Adiponectin, change in adiponectin, and progression to diabetes in the Diabetes Prevention Program

Abstract

Objective: To determine whether baseline adiponectin levels or intervention-associated change in adiponectin levels were independently associated with progression to diabetes in the Diabetes Prevention Program (DPP).

Research design and methods: Cox proportional hazards analysis was used to evaluate the contribution of adiponectin and treatment-related change in adiponectin to risk of progression to diabetes.

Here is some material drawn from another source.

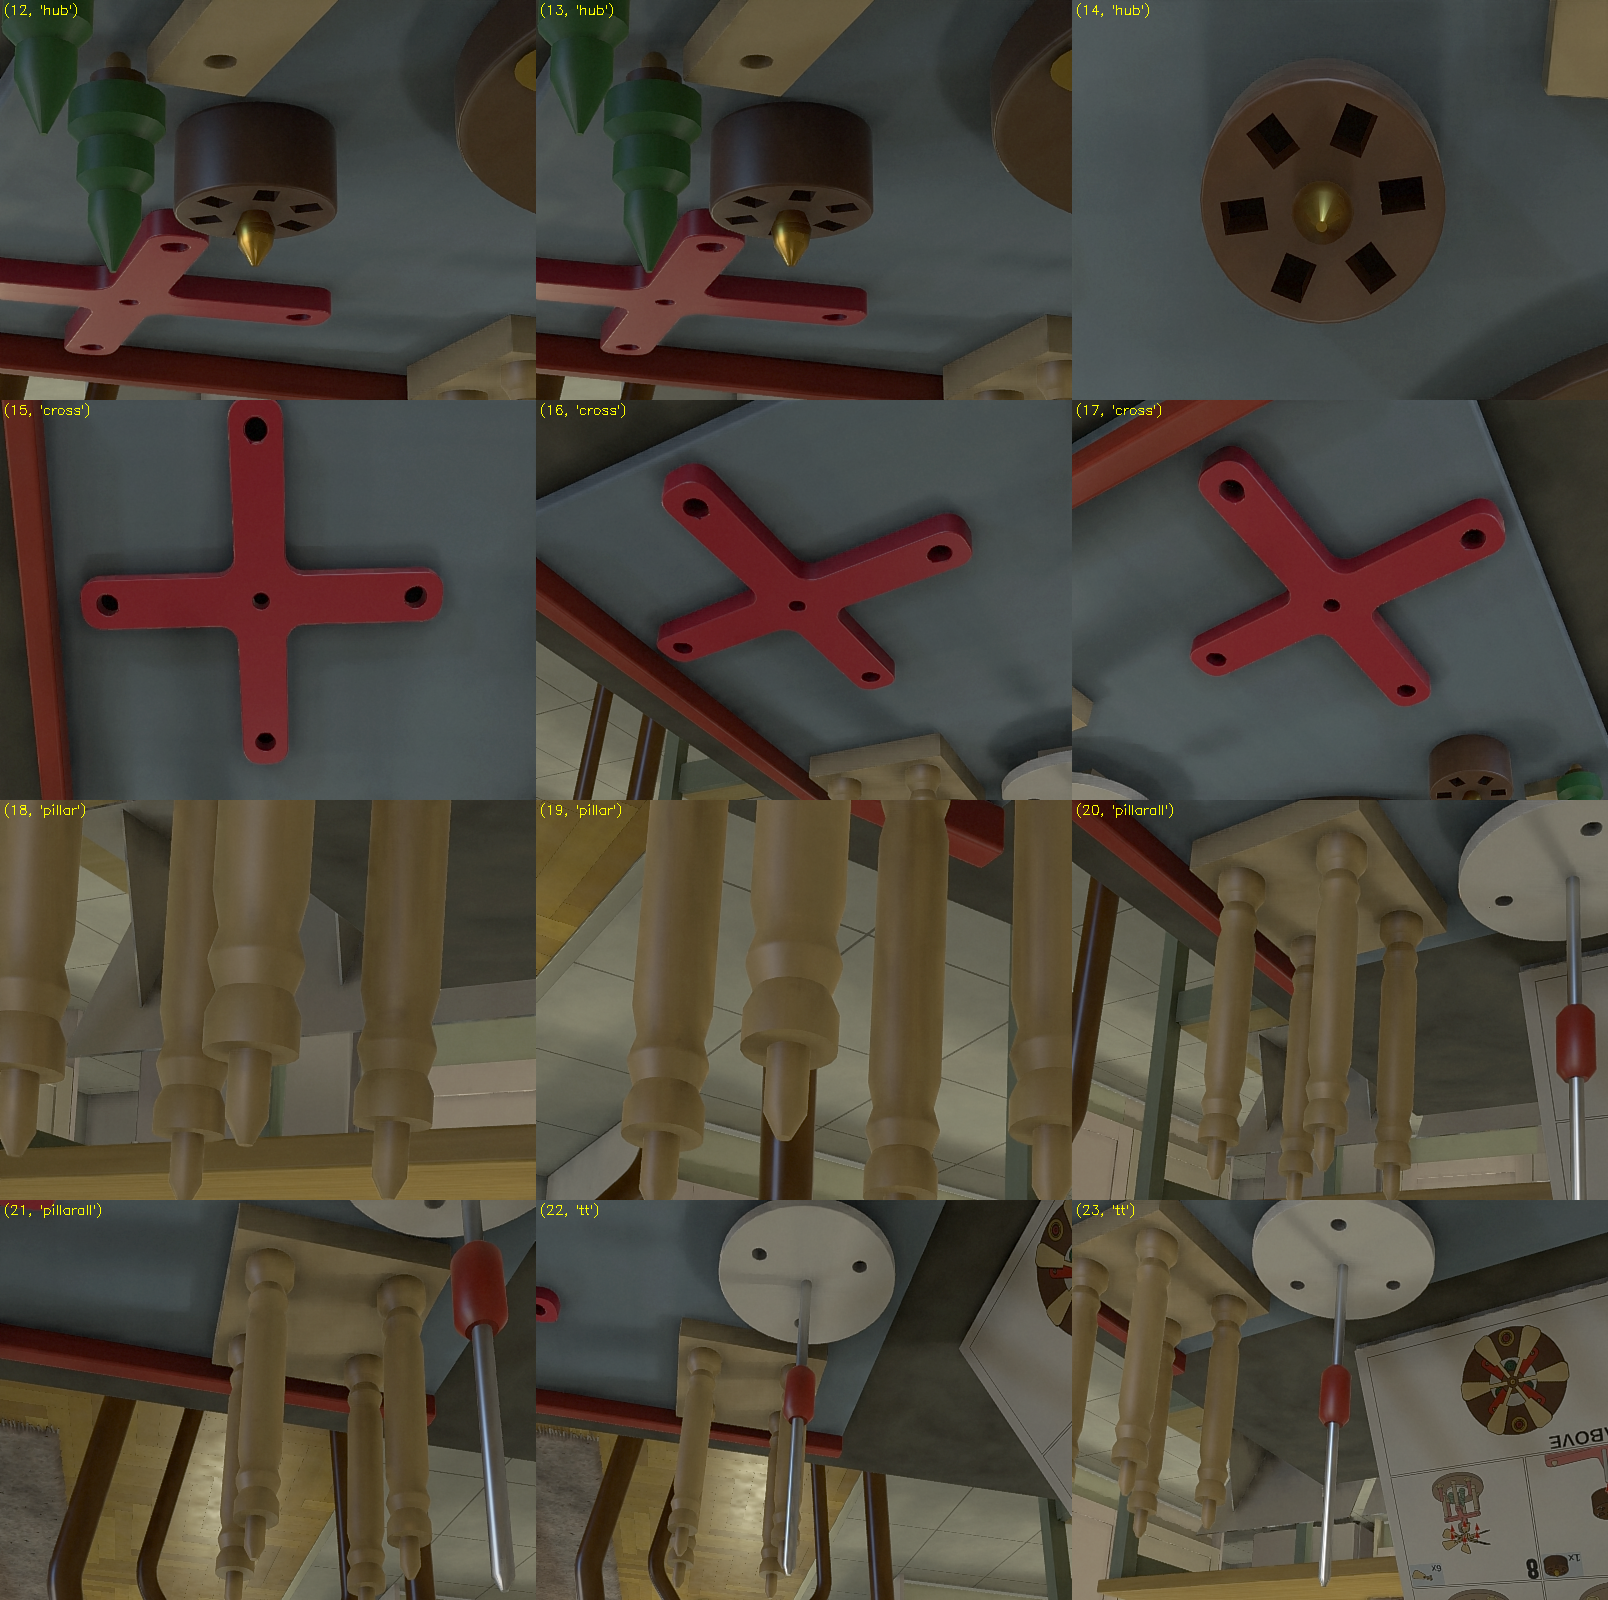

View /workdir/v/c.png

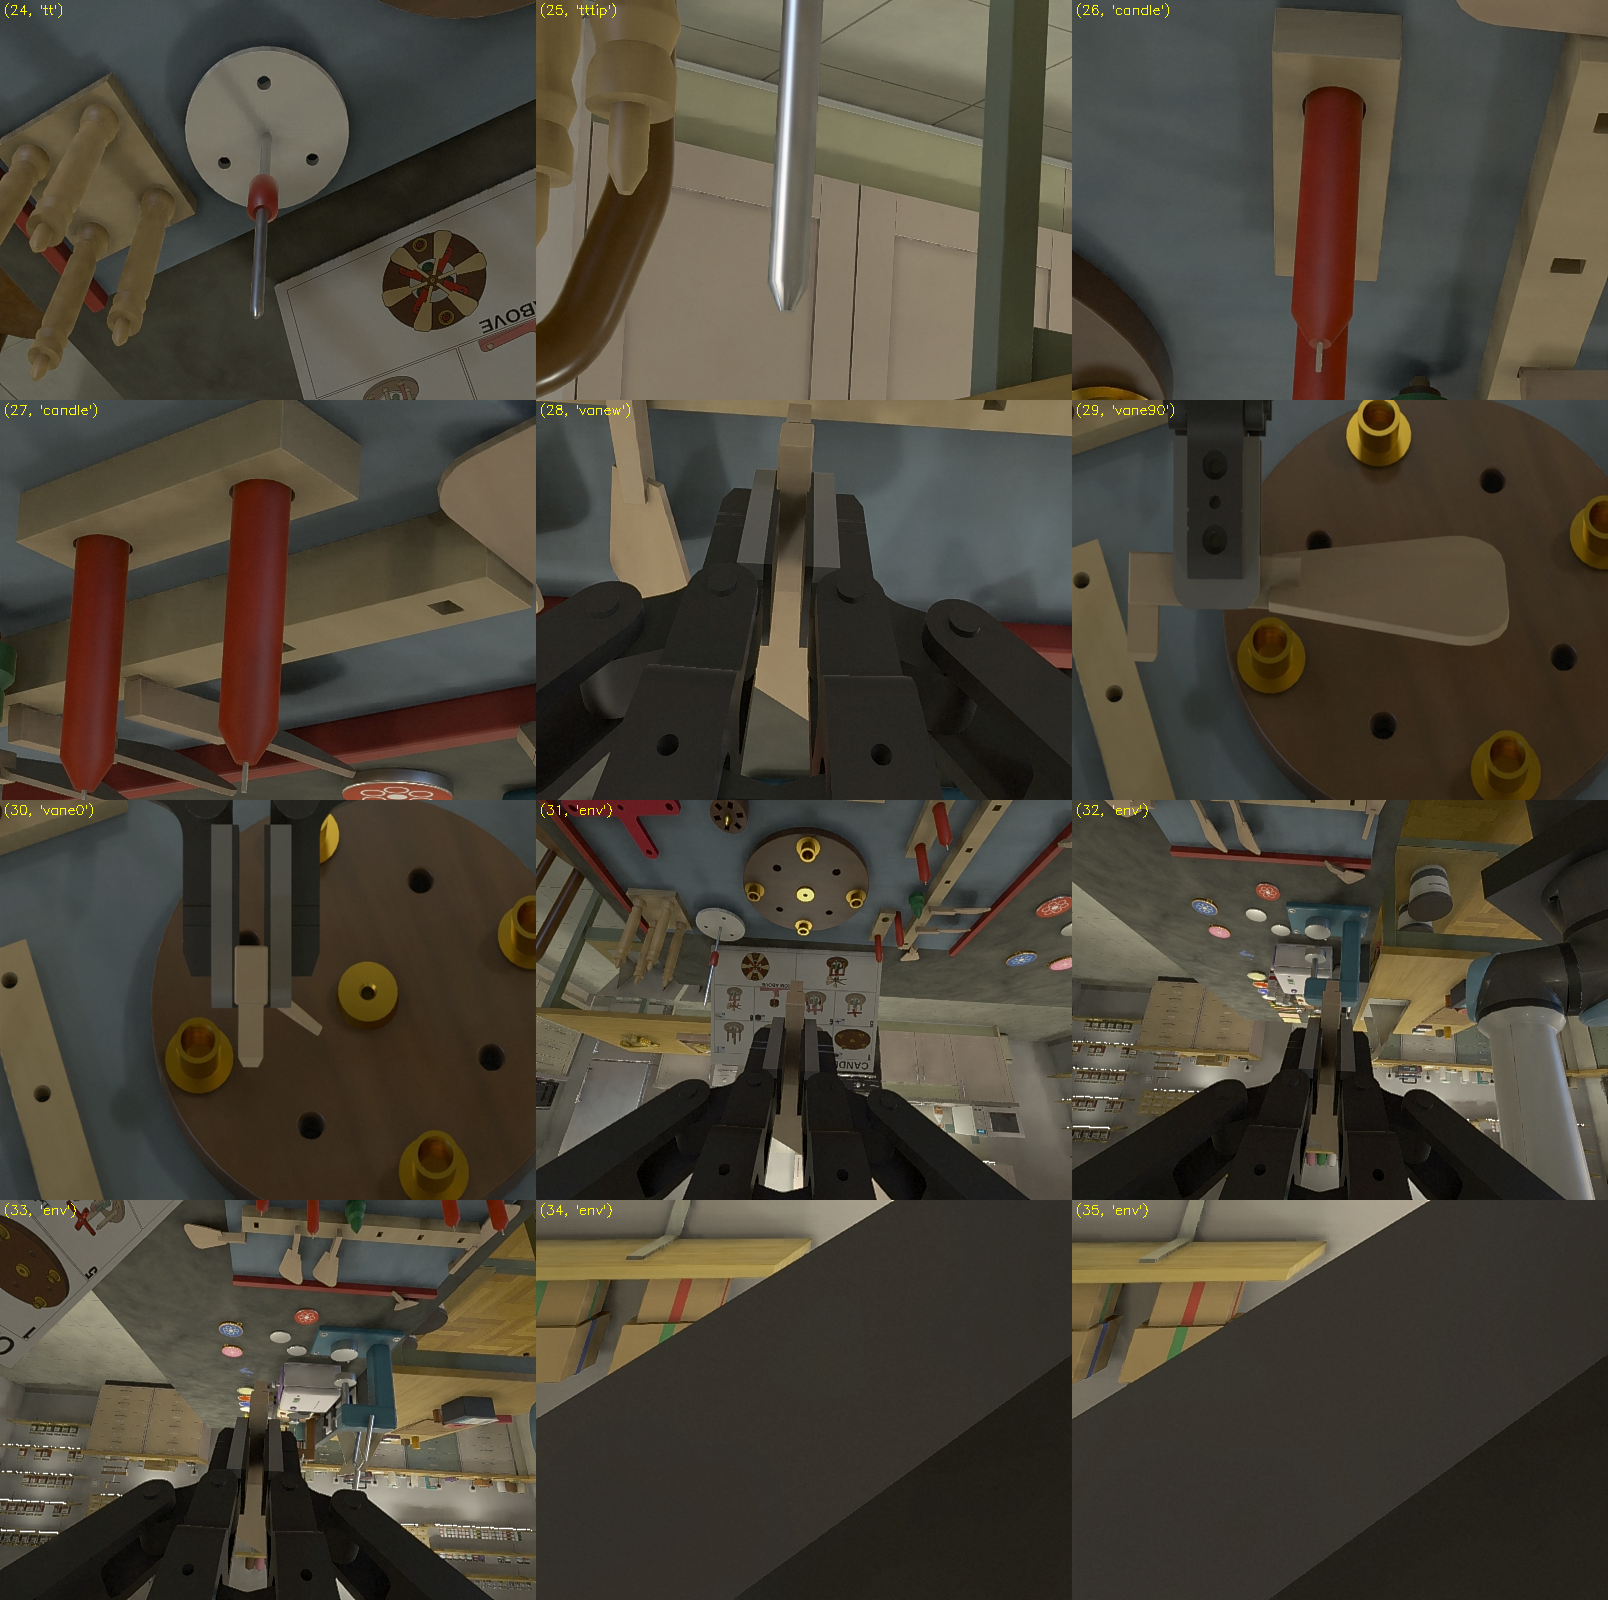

Results: Baseline adiponectin was a strong independent predictor of incident diabetes in all treatment groups (hazard ratio per approximately 3 microg/ml higher level; 0.61 in the lifestyle, 0.76 in the metformin, and the 0.79 in placebo groups; all P < 0.001, P = 0.13 comparing groups). Baseline differences in adiponectin between sexes and race/ethnicity groups were not reflected in differences in diabetes risk. DPP interventions increased adiponectin levels ([means +/- SE] 0.83 +/- 0.05 microg/ml in the lifestyle group, 0.23 +/- 0.05 microg/ml in the metformin group, and 0.10 +/- 0.05 microg/ml in the placebo group; P < 0.001 for increases versus baseline, P < 0.01 comparing groups). These increases were associated with reductions in diabetes incidence independent of baseline adiponectin levels in the lifestyle and placebo groups but not in the metformin subjects (hazard ratio 0.72 in the lifestyle group (P < 0.001), 0.92 in the metformin group (P = 0.18), and 0.89 in the placebo group; P = 0.02 per approximately 1 microg/ml increase, P = 0.02 comparing groups). In the lifestyle group, adjusting for change in weight reduced, but did not remove, the effect of increased adiponectin.

Conclusions: Adiponectin is a powerful marker of diabetes risk in subjects at high risk for diabetes, even after adjustment for weight. An increase in adiponectin in the lifestyle and placebo groups was associated with a reduction in diabetes risk. However, these changes in adiponectin were comparatively small and less strongly related to diabetes outcome than baseline adiponectin levels.

FIG. 1

Box-and-whisker plot showing the distribution of adiponectin at baseline by sex and self-described race/ethnicity. The box indicates the 25th through 75th percentile of the distribution, the whiskers show the 10th to 90th percentiles, the large dot shows the mean, and the line dissecting the box shows the median. Women had significantly higher levels of baseline adiponectin within each race/ethnic group (P < 0.00001), and white participants had significantly higher baseline adiponectin than all other race/ethnicity groups (P < 0.00001).

FIG. 2

Diabetes hazard rates and baseline adiponectin adjusted for sex, age, race/ethnicity, and baseline weight (Table 2, model 2). Cox proportional hazards models were used to estimate the risk of developing diabetes. Estimates of the absolute risk gradient associated with a given value of baseline adiponectin and adiponectin change using the range of values (5th to 95th percentiles) were used to describe the hazard rate for a participant with a value equal to the group mean. The point on each line indicates the estimated hazard rate for a subject with a value equal to the mean value for the group as estimated in the life table analysis.

FIG. 3

Change in adiponectin by treatment group. Unadjusted values are presented. Bars represent means ± SE for change in adiponectin over 1 year of treatment. ■, men; □, women.

FIG. 4

Diabetes hazard rates and change in adiponectin (Table 2, model 4). Cox proportional hazards models were used to estimate the risk of developing diabetes. Estimates of the absolute risk gradient associated with a given value of baseline adiponectin and adiponectin change using the range of values (5th to 95th percentiles) were used to describe the hazard rate for a participant with a value equal to the group mean. The point on each line indicates the estimated hazard rate for a subject with a value equal to the mean value for the group as estimated in the life table analysis.